On 24 April 2020, the FDA cautioned against using the drug outside a hospital setting or clinical trial after reviewing case reports of adverse effects including ventricular tachycardia, ventricular fibrillation and in some cases death. According to Johns Hopkins' ABX Guide for COVID-19, "Hydroxychloroquine may cause prolonged QT, and caution should be used in critically ill COVID-19 patients who may have cardiac dysfunction or if combined with other drugs that cause QT prolongation". Caution was also recommended as to the combination of chloroquine and hydroxychloroquine with treatments which might inhibit the CYP3A4 enzyme (by which these drugs are metabolized). As such, combination might indirectly result in higher plasma levels of chloroquine and hydroxychloroquine, and thus enhance the risk for significant QT prolongation. CYP3A4 inhibitors include Azithromycin, ritonavir, and lopinavir.

On 27 April 2020 the Association of American Physicians and Surgeons wrote a letter, signed by Jane Orient and Michael Robb, to Arizona governor Doug Ducey asking to rescind his executive order forbidding the use of hydrochloroquine as a treatment for COVID-19. The executive order was signed on 2 April 2020.

On 5 June 2020, use of hydroxychloroquine in the UK RECOVERY Trial was discontinued when an interim analysis of 1,542 treatments showed it provided no mortality benefit to people hospitalized with severe COVID-19 infection over 28 days of observation.

On 15 June 2020, the FDA revoked the emergency use authorization for hydroxychloroquine and chloroquine, stating that although the evaluation of both these drugs under clinical trials continues, the FDA (after interagency consultation with the Biomedical Advanced Research and Development Authority (BARDA)) concluded that, based on new information and other information discussed "... it is no longer reasonable to believe that oral formulations of hydroxychloroquine (HCQ) and chloroquine (CQ) may be effective in treating COVID-19, nor is it reasonable to believe that the known and potential benefits of these products outweigh their known and potential risks".

On 23 July 2020, results were published from a multicenter, randomized, open-label, three-group, controlled trial of 667 participants in Brazil which found no benefit from using hydroxychloroquine, alone or with azithromycin, to treat mild-to-moderate COVID-19. In July, the U.S. President Donald Trump once again promoted the use of the drug contradicting various public health officials, including National Institute of Allergy and Infectious Diseases director Dr. Anthony Fauci.

In November 2020, a U.S. National Institutes of Health clinical trial evaluating the safety and effectiveness of hydroxychloroquine for the treatment of adults with COVID-19 formally concluded that the drug provided no clinical benefit for COVID-19 treatment and recommended against its use.

A Cochrane review from February 2021 came to the conclusion, that hydroxychloroquine has little or no effect on the risk of death. Besides, adverse events are tripled compared to placebo. The authors came to the conclusion that no further trials of hydroxychloroquine or chloroquine for treatment of COVID-19 should be carried out.

On 26 April 2021, in its amended clinical management protocol for COVID-19, the Indian Ministry of Health lists hydroxychloroquine for use in patients during the early course of the disease.
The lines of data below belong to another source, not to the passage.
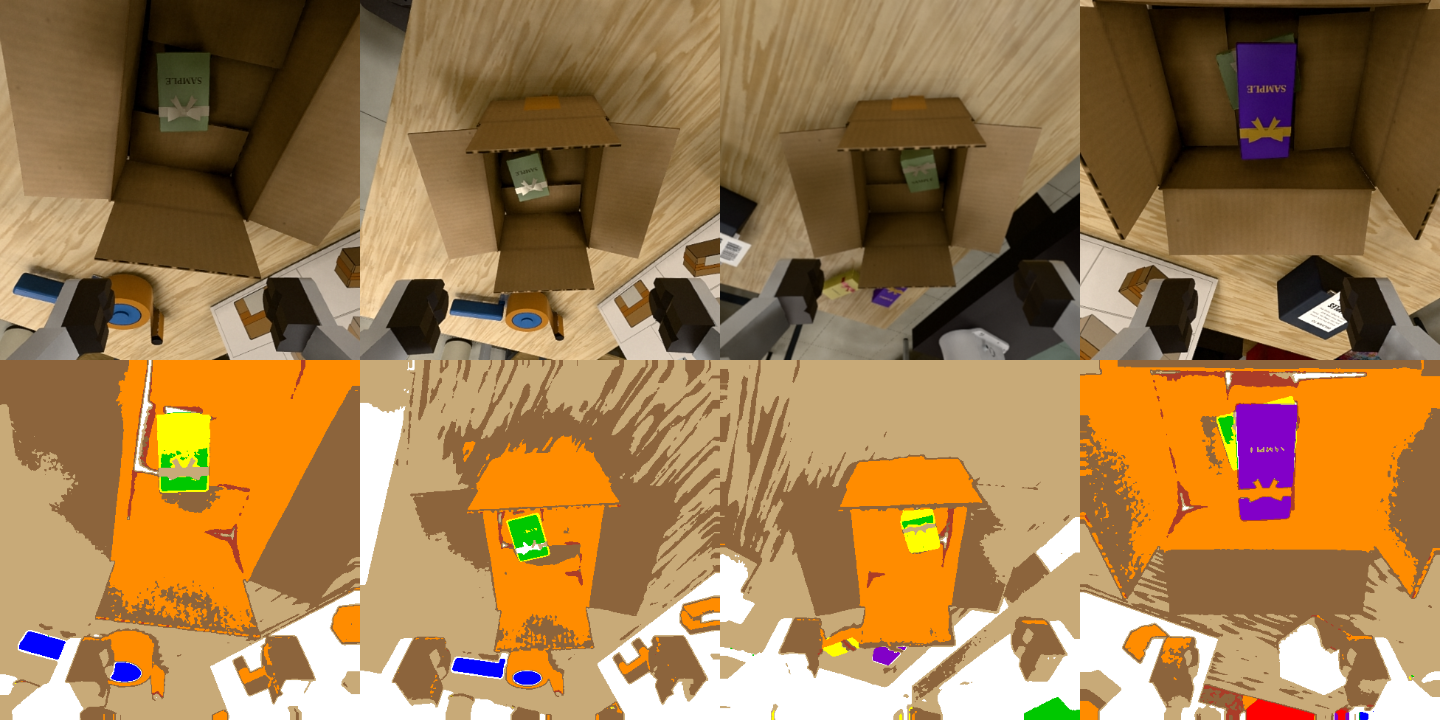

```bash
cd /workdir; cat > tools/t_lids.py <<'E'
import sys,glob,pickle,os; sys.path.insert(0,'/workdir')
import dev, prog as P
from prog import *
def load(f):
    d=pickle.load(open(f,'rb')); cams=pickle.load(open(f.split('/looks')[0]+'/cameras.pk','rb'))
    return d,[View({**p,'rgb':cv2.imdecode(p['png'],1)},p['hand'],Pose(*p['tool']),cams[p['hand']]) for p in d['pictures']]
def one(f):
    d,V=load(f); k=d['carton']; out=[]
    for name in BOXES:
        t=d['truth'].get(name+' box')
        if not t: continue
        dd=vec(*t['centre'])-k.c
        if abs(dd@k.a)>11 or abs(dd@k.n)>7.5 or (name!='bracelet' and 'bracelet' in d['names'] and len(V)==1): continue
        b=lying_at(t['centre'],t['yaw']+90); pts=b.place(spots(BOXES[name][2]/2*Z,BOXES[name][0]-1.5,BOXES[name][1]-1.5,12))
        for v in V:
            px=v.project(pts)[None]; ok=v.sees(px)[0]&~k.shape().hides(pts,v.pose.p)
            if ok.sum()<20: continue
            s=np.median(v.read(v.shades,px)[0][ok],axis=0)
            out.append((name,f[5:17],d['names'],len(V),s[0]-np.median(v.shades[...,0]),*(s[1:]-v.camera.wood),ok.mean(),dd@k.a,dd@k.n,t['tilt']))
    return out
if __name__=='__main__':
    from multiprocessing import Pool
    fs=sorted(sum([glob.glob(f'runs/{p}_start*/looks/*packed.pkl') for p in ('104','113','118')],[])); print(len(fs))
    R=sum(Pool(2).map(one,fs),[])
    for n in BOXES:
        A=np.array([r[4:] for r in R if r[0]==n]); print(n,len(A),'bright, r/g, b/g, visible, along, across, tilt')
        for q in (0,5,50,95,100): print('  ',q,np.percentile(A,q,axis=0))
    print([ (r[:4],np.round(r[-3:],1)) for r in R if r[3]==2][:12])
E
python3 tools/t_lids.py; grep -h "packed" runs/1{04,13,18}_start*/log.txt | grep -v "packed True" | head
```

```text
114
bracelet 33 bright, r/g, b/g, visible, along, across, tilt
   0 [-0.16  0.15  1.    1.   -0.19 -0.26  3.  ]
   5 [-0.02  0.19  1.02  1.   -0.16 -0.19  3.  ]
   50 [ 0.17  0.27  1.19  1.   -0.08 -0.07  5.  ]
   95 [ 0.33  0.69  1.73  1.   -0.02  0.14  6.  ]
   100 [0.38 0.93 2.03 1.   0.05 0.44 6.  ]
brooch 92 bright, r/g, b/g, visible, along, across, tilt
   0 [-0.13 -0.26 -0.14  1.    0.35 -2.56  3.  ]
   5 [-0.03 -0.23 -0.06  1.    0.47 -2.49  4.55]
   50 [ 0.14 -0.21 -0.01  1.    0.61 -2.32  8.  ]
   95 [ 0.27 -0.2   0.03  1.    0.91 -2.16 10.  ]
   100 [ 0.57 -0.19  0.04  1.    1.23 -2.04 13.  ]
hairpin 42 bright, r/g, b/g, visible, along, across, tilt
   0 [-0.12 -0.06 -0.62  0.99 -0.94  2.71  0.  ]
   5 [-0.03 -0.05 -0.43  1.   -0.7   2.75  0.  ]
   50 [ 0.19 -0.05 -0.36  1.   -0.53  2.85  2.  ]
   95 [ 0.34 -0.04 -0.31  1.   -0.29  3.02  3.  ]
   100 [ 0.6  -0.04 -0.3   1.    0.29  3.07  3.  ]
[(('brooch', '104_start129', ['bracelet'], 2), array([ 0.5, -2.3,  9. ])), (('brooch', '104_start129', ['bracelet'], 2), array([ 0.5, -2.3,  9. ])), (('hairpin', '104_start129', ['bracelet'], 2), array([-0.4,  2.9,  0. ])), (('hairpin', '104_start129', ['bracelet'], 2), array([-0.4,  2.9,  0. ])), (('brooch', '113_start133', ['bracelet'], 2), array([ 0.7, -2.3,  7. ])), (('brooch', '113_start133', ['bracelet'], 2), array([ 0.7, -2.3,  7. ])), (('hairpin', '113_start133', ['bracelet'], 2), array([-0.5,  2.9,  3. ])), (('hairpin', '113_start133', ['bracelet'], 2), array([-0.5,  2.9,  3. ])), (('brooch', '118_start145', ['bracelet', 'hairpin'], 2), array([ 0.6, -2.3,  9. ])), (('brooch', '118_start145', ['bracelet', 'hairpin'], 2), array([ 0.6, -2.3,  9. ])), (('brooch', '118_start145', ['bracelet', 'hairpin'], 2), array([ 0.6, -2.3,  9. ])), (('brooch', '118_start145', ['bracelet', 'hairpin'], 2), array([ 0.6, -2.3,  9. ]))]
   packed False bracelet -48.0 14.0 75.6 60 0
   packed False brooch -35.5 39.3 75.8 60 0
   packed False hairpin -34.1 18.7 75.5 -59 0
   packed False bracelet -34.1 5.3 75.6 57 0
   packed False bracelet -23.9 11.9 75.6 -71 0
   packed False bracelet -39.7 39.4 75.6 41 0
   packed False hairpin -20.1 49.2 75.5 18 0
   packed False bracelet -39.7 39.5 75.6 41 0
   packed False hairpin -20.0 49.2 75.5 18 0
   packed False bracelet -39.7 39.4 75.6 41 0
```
In August 2022, a meta-analysis led by Harvard epidemiologist Miguel Hernán found that the aggregate of pre-exposure prophylaxis trials with hydroxychloroquine suggested no statistically significant finding of hydoxychloqoruine as a prophylactic, but suggested gaps and exaggerations in early studies and opportunities for future improvements. Evidence of effectiveness in this setting was also provided by a large multicenter study led by the Centre for Tropical Medicine and Global Health at the University of Oxford, published only in 2024, which found a 15% decrease in symptomatic infections with prophylaxis, on the edge of statistical significance. Both studies argued that the controversies surrounding the drug early in the pandemic led to the premature closure of studies and to difficulties in trial recruitment, ultimately hurting scientific enquiry about its effectiveness.

A French study published in 2024 found that the use of hydroxychloroquine may have been associated with 17,000 deaths in Belgium, Turkey, France, Italy, Spain, and the United States. This study was ultimately retracted on August 22, 2024, after "the Editor-in-Chief found the conclusions of the article to be unreliable".

== Combined with zinc and another antibiotic ==
Due to the properties of zinc as a cofactor in the immune response for producing antibodies during viral infections, as of May 2020 it was being included among multiple-agent "cocktails" for investigating potential treatment of people hospitalized with COVID-19 infection. One such cocktail – hydroxychloroquine combined with a high dose of zinc (as a sulfate, 220 mg (50 mg elemental Zn) per day for five days, a zinc dose ~4 times higher than the reference daily intake level) and an approved antibiotic, either azithromycin or doxycycline – began in May as a Phase IV trial in New York State. However, caution was recommended about the combination of chloroquine or hydroxychloroquine with CYP3A4 inhibitors, such as azithromycin, a treatment combination found to be ineffective for preventing death in hospitalized people with COVID-19. There was preliminary evidence that combining hydroxychloroquine and azithromycin for treating non-hospitalized ("outpatient") people with COVID-19 infection with multiple comorbidities was effective, but this evidence was not confirmed by later studies: co-administration of chloroquine or hydroxychloroquine with azithromycin has been associated with increased mortality due to adverse effects, including QT prolongation.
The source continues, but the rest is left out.